Resolved to allocate the Company’s profit for the 2024 financial year – amounting to Euro 2.553.931,59 – as follows: Euro 6.900,00 to the Legal Reserve to reach the limit established by Article 2430 of the Italian Civil Code and Euro 2.547.031,59 to the Extraordinary Reserve.
In compliance with current regulations and the EGM Issuers’ Regulations, the “Statutory financial statements as at 31 December 2024 (ITA)” and the “Consolidated Financial Statements as at 31 December 2024 (EN)” which include the relevant documentation related to them (including the Board of Statutory Auditors’ report and the auditing firm’s report), are made available to the public at the Company’s registered office, at the website of Borsa Italiana S.p.A. and at the website www.dhh.international, section “For Investors”.

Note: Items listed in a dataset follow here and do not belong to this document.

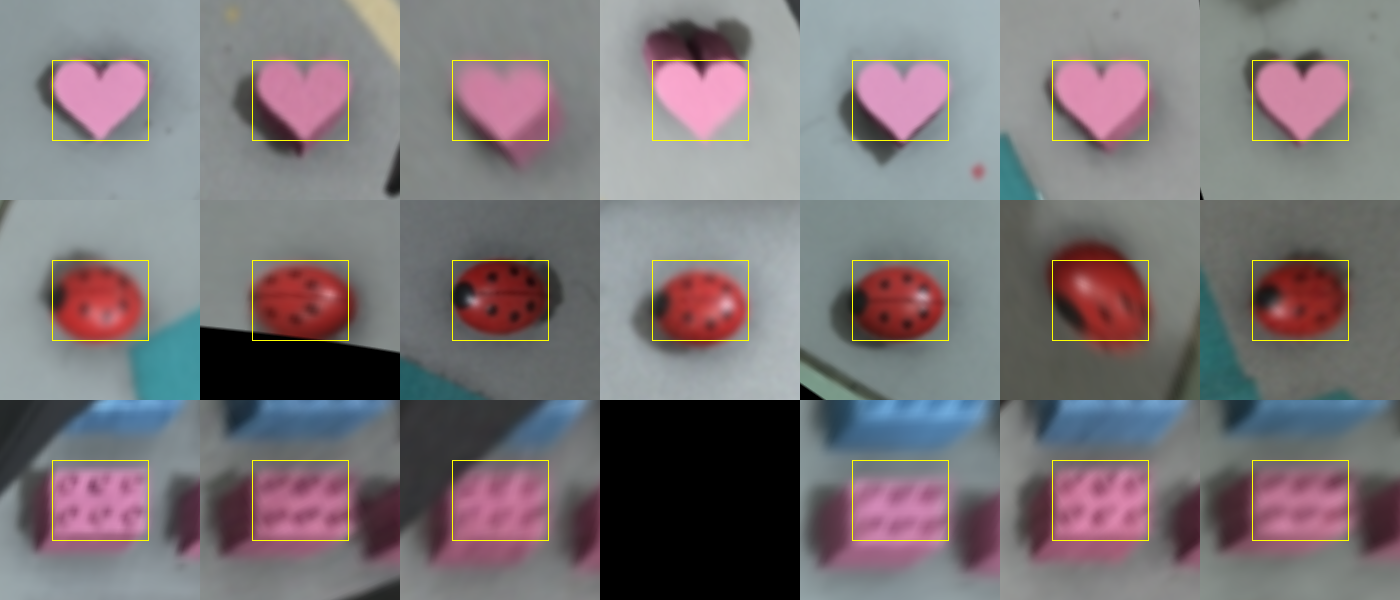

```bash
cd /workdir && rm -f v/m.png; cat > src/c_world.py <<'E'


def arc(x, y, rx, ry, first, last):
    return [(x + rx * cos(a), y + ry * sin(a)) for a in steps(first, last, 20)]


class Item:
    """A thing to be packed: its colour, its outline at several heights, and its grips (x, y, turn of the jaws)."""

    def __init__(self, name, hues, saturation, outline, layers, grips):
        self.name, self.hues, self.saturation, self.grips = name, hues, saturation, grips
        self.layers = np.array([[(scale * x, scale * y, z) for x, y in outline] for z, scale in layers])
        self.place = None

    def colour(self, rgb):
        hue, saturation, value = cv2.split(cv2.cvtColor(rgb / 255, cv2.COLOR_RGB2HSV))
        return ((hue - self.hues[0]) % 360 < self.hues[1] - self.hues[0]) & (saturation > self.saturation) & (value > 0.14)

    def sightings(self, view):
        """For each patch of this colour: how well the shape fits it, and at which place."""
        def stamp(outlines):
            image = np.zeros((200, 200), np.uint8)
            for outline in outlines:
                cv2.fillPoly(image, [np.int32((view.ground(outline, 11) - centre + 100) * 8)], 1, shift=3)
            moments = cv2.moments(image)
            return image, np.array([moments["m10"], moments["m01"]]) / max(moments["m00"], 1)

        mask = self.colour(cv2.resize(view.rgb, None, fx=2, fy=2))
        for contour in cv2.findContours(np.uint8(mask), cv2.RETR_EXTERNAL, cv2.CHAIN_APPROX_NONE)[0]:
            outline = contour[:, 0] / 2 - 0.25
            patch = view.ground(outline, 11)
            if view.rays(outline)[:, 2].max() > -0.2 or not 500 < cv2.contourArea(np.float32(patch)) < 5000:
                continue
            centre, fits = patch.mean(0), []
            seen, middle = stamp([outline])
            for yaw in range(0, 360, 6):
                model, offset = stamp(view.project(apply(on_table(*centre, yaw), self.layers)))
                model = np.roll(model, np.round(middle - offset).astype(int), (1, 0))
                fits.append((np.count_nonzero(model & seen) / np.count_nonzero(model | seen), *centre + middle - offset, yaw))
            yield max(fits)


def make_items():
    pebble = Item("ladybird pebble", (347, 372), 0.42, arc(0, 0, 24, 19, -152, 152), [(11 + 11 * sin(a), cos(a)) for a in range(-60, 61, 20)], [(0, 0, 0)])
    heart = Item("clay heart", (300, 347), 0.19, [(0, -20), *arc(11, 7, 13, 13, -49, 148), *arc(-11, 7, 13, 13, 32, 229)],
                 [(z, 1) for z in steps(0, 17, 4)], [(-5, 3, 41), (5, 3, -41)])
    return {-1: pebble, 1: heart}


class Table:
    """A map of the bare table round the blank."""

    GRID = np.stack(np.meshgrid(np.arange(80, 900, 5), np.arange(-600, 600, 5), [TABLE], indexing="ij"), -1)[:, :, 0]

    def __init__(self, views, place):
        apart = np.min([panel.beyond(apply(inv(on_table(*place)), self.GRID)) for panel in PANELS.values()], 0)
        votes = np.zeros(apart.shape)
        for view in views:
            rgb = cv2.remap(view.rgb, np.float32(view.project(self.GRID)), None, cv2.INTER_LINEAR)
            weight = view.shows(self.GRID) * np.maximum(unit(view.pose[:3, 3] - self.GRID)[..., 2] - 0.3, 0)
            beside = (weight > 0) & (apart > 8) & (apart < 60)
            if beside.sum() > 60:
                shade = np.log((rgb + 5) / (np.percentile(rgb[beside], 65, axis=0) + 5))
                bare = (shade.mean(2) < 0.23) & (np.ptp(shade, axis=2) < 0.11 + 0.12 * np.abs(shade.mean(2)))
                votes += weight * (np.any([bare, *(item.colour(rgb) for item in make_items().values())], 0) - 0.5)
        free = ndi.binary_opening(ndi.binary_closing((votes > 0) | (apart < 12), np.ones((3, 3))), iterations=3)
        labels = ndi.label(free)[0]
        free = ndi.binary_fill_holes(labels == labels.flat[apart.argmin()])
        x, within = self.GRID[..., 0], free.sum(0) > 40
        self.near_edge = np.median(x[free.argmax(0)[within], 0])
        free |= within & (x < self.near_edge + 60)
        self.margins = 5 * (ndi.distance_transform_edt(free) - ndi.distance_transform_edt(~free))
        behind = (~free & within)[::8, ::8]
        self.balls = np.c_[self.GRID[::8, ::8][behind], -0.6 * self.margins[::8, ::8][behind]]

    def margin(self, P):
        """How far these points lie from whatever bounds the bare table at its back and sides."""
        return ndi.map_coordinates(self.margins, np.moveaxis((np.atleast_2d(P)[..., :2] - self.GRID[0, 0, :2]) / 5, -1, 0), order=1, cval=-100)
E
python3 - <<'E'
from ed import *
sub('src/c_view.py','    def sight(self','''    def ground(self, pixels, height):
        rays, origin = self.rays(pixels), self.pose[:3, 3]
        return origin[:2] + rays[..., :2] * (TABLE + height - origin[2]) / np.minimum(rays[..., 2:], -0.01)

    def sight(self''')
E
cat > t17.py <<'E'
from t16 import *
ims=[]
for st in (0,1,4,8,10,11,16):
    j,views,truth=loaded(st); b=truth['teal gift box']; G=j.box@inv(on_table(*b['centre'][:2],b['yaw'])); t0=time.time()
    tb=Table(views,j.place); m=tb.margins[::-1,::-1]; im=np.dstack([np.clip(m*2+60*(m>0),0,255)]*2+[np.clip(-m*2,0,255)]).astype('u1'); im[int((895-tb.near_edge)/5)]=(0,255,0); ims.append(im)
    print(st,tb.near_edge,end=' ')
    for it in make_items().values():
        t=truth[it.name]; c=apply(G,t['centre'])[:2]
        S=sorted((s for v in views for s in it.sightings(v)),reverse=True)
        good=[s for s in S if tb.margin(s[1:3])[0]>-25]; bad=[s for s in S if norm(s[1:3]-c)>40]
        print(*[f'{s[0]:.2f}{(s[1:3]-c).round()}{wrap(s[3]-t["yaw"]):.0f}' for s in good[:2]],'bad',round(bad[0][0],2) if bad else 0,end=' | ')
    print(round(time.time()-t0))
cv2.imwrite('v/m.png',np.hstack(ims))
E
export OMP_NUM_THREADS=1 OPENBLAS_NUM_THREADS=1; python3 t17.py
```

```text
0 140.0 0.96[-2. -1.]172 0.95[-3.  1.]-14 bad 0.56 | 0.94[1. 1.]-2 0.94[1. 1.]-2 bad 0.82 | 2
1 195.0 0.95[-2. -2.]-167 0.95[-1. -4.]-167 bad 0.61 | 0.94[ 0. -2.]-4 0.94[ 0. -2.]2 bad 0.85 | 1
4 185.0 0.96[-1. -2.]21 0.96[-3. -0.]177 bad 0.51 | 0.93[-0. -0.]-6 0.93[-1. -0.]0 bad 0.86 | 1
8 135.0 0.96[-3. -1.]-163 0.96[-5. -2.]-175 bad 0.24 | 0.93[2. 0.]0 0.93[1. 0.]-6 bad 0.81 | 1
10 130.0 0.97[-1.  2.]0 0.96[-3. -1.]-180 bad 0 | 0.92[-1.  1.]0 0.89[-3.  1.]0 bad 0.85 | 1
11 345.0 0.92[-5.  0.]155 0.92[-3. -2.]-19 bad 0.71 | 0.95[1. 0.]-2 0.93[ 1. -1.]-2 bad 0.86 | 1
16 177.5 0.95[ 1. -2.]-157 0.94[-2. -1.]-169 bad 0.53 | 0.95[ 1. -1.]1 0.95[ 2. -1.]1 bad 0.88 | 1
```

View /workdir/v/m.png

• The new Board of Directors (6 members) has been appointed for the financial years 2025-2026-2027:
1. Giandomenico Sica (also appointed Chairman of the Board of Directors)
2. Antonio Domenico Baldassarra
3. Matija Jekovec
4. Tamara Arduini
5. Emanuela Compagnone
6. Paolo Mandelli (Independent Director)
It was resolved to allocate a gross annual remuneration for the entire Board of Directors, including directors with specific duties, of a maximum of Euro 792.000,00. This amount will be allocated by a subsequent resolution to be adopted by the Board of Directors itself and will include both a fixed component of up to 70% of the aforementioned amount and, after consulting with the Board of Statutory Auditors, a variable component of at least 30% linked to the achievement of economic objectives.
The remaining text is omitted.